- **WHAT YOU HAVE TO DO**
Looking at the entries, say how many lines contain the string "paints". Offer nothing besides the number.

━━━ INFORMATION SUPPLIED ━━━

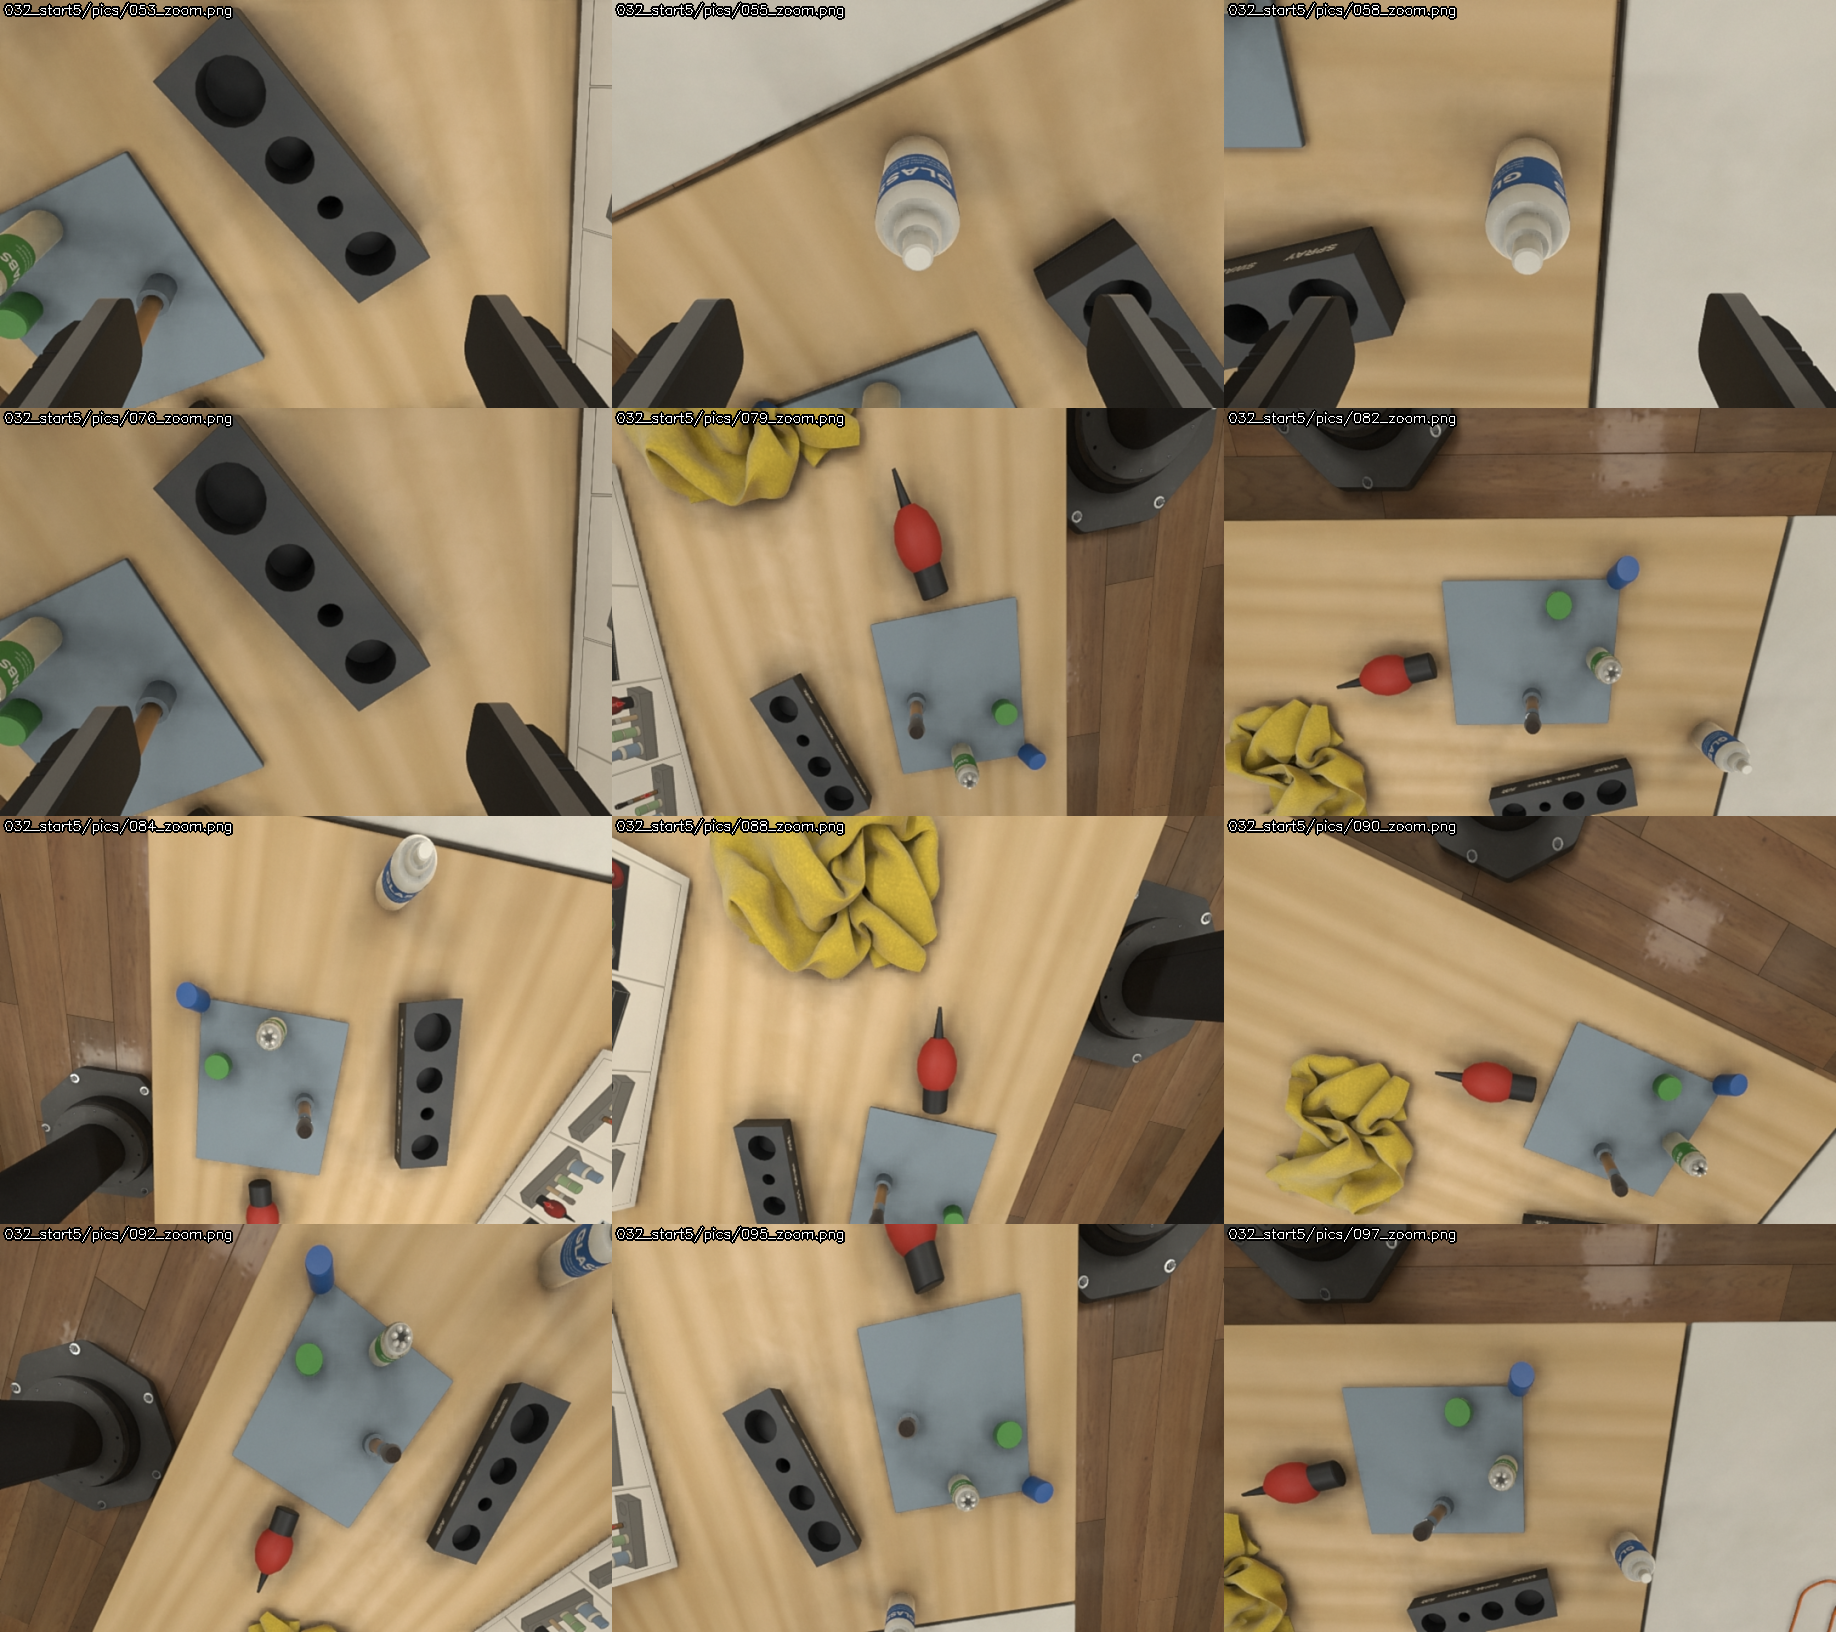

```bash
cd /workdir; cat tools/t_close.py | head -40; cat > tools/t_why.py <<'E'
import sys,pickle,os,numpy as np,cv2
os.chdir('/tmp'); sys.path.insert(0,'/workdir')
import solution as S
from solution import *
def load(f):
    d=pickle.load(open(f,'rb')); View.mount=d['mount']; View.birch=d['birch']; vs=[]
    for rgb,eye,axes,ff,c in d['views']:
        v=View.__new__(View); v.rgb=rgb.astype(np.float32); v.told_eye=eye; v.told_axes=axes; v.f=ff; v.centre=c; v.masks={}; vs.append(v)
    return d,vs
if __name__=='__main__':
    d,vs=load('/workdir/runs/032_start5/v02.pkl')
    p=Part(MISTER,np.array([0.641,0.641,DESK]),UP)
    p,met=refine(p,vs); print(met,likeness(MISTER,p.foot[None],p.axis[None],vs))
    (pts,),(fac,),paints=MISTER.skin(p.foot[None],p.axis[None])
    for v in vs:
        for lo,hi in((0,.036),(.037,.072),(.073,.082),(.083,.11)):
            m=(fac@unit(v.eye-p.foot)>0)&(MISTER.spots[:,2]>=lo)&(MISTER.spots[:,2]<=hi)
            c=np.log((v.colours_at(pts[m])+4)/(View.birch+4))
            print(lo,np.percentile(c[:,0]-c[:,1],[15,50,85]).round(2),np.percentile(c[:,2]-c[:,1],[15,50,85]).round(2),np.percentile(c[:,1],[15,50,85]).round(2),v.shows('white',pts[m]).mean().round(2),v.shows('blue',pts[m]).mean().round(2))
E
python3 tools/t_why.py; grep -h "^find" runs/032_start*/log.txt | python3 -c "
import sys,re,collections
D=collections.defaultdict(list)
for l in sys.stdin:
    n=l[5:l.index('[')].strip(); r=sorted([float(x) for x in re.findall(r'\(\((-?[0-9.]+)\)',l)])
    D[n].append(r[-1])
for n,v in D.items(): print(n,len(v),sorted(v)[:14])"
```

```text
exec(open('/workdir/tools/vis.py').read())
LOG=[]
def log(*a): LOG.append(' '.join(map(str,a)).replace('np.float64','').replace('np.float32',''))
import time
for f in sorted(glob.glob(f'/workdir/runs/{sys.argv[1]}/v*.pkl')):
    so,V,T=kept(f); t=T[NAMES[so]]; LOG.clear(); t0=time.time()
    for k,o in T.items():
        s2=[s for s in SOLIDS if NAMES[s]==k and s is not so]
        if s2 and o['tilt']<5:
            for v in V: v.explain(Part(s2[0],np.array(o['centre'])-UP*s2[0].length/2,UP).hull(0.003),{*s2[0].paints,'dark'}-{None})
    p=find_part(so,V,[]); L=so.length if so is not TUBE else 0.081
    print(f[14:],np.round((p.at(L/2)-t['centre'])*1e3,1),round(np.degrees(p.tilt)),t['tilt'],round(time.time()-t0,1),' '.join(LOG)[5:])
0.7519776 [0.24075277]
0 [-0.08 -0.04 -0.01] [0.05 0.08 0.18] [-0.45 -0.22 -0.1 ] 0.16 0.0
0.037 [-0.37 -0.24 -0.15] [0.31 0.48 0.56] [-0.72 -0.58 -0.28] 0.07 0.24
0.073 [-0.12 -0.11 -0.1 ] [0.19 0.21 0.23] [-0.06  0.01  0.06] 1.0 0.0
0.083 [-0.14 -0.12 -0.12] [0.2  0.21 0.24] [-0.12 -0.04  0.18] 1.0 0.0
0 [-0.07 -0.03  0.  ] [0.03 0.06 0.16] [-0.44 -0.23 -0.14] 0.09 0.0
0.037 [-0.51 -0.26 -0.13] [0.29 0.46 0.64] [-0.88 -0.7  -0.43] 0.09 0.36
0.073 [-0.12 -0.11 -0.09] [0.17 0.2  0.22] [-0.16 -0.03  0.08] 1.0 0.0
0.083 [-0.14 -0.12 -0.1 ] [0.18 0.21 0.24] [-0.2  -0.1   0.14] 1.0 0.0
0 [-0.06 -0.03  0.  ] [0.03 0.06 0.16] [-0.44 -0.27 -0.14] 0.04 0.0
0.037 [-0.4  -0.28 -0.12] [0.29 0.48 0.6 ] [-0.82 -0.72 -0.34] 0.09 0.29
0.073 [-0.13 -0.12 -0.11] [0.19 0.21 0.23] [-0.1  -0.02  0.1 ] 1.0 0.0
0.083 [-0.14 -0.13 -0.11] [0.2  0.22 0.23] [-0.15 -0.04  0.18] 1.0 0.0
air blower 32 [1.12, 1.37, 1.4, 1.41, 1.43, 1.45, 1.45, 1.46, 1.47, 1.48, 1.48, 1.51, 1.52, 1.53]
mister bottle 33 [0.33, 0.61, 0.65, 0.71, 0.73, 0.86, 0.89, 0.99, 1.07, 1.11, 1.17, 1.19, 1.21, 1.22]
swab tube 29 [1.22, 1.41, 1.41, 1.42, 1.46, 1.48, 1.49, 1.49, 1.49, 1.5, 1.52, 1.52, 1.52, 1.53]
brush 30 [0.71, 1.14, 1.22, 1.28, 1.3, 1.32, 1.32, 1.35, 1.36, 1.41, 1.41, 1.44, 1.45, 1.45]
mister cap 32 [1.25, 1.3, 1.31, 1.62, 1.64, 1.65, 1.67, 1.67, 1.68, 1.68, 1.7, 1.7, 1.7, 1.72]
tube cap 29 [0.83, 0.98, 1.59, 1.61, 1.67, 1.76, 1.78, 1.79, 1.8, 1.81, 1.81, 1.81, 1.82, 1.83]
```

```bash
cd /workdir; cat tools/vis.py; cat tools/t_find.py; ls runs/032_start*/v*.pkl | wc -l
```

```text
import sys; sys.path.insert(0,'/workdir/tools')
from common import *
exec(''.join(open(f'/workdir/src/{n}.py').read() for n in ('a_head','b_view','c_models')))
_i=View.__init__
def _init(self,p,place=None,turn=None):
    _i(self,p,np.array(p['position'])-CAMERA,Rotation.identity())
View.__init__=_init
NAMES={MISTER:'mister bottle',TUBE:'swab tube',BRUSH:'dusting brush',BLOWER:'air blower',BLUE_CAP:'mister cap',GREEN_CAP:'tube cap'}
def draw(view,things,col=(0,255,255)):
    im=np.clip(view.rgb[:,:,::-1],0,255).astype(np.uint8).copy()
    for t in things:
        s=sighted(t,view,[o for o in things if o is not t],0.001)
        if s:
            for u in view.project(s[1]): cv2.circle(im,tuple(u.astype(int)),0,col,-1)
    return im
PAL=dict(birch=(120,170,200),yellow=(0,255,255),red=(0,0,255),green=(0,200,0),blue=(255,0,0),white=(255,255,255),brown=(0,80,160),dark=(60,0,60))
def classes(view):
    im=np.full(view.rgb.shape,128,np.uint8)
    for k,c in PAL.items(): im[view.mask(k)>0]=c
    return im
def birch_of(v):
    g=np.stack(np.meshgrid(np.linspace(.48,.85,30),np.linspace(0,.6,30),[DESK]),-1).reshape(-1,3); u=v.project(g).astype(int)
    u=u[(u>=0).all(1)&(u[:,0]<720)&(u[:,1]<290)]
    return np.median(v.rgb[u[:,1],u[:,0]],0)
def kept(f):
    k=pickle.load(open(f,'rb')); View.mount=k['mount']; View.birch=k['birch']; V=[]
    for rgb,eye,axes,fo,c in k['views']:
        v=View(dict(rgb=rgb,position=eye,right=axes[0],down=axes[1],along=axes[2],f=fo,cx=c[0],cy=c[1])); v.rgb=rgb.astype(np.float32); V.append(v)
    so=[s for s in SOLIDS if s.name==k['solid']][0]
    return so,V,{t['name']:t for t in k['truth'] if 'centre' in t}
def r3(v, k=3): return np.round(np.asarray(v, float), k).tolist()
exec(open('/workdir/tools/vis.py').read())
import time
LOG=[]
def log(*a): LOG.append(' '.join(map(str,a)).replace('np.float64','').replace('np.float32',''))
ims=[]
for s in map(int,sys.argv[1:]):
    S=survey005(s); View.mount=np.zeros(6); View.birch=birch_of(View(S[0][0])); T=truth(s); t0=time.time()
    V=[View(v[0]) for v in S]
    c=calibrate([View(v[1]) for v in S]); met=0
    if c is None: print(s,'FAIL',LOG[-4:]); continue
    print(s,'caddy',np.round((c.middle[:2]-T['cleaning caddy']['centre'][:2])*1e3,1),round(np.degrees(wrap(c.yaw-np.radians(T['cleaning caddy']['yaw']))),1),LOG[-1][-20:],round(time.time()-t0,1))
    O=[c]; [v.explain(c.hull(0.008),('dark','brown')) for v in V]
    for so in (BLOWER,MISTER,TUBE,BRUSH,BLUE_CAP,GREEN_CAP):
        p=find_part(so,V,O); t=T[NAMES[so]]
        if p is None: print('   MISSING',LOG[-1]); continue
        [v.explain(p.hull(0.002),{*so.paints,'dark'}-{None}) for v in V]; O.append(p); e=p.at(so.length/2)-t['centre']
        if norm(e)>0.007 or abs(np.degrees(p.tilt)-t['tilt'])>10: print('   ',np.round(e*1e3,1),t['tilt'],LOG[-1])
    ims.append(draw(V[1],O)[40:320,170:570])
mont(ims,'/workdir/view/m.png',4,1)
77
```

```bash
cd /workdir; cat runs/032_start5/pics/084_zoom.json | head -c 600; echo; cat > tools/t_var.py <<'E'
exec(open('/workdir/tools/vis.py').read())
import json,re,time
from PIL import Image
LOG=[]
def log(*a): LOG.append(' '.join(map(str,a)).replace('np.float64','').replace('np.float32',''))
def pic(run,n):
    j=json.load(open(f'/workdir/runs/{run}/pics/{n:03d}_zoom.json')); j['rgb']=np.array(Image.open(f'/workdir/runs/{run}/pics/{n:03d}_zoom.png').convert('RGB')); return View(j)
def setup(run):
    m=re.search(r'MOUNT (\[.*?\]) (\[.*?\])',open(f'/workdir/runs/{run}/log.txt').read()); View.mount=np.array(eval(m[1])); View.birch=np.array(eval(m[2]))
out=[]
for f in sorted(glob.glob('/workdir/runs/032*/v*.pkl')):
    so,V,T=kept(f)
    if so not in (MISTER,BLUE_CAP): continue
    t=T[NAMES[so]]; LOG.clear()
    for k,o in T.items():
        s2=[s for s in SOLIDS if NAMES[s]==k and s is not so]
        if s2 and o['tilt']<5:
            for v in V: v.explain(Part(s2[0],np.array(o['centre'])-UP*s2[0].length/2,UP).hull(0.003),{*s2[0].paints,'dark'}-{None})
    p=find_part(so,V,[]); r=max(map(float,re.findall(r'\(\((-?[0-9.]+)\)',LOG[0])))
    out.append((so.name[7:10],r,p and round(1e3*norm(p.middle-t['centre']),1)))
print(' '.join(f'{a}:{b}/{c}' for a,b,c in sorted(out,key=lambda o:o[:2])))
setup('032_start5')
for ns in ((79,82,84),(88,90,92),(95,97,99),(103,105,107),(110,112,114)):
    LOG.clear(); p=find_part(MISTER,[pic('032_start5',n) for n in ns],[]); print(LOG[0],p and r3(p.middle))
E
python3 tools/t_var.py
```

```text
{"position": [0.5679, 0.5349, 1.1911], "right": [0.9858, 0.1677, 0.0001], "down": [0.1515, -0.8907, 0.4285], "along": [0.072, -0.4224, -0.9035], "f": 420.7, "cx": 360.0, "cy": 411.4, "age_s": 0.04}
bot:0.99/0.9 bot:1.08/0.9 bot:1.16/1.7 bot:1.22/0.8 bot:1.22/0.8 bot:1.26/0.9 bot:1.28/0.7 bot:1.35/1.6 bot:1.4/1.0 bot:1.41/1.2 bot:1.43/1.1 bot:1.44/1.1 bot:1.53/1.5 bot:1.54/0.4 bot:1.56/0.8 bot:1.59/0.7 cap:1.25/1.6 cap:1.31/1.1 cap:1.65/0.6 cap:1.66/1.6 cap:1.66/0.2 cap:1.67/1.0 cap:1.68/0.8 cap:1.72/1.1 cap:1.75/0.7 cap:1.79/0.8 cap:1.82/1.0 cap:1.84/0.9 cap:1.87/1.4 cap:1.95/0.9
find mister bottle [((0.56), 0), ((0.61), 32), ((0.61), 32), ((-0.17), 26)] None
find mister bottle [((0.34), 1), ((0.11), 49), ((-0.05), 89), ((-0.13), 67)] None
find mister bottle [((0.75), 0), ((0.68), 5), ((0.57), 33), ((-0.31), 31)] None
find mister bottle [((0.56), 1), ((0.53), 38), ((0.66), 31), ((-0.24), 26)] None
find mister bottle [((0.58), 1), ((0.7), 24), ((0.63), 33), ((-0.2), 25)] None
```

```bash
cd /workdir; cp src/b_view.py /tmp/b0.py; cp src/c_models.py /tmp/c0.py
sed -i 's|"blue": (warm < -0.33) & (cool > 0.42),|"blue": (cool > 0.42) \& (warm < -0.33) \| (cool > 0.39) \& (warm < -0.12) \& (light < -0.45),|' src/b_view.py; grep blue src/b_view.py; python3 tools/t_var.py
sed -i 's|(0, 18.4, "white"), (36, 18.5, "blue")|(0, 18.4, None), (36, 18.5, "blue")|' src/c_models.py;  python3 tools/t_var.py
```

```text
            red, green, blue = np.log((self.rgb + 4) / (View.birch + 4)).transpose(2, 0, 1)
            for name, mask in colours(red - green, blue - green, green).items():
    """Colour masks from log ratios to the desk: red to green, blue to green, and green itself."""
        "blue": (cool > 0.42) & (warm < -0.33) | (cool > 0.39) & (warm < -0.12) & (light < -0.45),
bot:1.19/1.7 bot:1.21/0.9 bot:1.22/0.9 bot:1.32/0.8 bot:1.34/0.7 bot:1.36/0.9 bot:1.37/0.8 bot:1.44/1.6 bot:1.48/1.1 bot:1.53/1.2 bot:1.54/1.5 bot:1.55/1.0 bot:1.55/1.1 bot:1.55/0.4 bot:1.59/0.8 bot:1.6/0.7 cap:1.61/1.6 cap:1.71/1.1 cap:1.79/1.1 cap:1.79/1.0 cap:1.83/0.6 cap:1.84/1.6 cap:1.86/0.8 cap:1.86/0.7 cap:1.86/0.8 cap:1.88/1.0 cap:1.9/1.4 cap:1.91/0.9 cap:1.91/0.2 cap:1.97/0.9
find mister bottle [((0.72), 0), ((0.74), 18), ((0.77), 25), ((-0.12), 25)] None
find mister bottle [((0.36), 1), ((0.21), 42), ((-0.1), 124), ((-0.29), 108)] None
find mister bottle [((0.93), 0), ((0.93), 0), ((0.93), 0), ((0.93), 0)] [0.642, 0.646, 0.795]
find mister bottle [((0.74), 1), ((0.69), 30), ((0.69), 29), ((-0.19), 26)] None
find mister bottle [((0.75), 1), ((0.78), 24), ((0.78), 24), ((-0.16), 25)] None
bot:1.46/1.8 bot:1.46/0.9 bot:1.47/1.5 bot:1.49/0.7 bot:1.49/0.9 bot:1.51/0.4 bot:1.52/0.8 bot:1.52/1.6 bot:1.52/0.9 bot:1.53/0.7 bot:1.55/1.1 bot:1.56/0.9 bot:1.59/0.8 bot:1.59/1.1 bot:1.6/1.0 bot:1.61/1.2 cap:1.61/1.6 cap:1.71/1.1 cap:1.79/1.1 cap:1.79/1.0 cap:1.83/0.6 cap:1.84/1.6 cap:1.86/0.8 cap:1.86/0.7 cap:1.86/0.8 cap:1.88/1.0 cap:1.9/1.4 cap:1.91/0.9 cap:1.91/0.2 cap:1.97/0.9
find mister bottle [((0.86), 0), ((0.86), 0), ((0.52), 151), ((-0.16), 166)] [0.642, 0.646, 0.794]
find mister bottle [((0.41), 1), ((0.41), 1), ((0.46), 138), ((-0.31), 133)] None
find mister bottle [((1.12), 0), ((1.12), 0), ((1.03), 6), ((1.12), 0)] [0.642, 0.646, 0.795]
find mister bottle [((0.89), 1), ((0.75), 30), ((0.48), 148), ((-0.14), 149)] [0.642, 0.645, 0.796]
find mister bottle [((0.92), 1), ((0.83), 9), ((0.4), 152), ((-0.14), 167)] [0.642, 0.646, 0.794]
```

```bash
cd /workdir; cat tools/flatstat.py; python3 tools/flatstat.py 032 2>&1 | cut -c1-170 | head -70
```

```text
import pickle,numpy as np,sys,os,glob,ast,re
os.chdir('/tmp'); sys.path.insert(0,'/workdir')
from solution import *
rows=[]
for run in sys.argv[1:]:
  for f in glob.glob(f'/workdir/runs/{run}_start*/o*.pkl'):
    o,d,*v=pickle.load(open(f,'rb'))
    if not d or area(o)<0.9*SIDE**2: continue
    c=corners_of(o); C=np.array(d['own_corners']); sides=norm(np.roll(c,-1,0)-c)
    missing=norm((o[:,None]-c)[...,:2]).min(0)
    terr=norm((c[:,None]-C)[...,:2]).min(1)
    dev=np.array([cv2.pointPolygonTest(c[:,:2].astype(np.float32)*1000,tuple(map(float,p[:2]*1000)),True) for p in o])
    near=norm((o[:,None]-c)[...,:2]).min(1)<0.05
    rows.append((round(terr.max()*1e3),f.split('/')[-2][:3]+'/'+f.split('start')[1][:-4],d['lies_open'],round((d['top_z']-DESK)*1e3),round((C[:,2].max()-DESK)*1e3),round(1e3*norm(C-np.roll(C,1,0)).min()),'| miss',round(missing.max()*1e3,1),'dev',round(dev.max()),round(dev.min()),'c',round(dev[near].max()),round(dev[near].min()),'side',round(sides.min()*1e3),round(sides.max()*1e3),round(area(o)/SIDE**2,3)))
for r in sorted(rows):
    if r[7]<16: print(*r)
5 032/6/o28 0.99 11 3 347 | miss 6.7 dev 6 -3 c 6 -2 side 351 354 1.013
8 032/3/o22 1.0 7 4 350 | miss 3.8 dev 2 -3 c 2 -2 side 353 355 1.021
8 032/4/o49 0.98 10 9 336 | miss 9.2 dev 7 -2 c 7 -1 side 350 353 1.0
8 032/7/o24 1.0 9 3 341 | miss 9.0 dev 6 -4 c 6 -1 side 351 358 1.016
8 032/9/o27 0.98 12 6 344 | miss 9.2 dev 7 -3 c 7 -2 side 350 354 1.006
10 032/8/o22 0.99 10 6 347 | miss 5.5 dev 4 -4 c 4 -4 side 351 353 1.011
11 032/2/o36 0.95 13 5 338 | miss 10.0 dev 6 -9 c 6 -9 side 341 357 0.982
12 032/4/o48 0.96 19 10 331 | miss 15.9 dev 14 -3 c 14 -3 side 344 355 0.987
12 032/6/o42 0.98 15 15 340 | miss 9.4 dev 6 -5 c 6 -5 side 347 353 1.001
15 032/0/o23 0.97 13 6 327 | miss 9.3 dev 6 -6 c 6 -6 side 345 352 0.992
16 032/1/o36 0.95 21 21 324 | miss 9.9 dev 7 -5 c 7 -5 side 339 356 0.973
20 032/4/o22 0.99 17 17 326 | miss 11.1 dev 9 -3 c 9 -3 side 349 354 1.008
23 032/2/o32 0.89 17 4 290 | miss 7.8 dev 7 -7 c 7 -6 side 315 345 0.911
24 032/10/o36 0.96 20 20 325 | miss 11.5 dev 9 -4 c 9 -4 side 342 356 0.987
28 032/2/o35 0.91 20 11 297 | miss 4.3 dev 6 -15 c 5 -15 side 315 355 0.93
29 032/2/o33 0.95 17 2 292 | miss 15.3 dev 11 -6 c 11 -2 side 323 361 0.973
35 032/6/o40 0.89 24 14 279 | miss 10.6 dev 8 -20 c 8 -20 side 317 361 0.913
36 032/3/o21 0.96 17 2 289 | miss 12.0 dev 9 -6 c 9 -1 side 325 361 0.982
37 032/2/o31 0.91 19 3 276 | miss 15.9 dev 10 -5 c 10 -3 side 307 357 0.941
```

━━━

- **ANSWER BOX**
4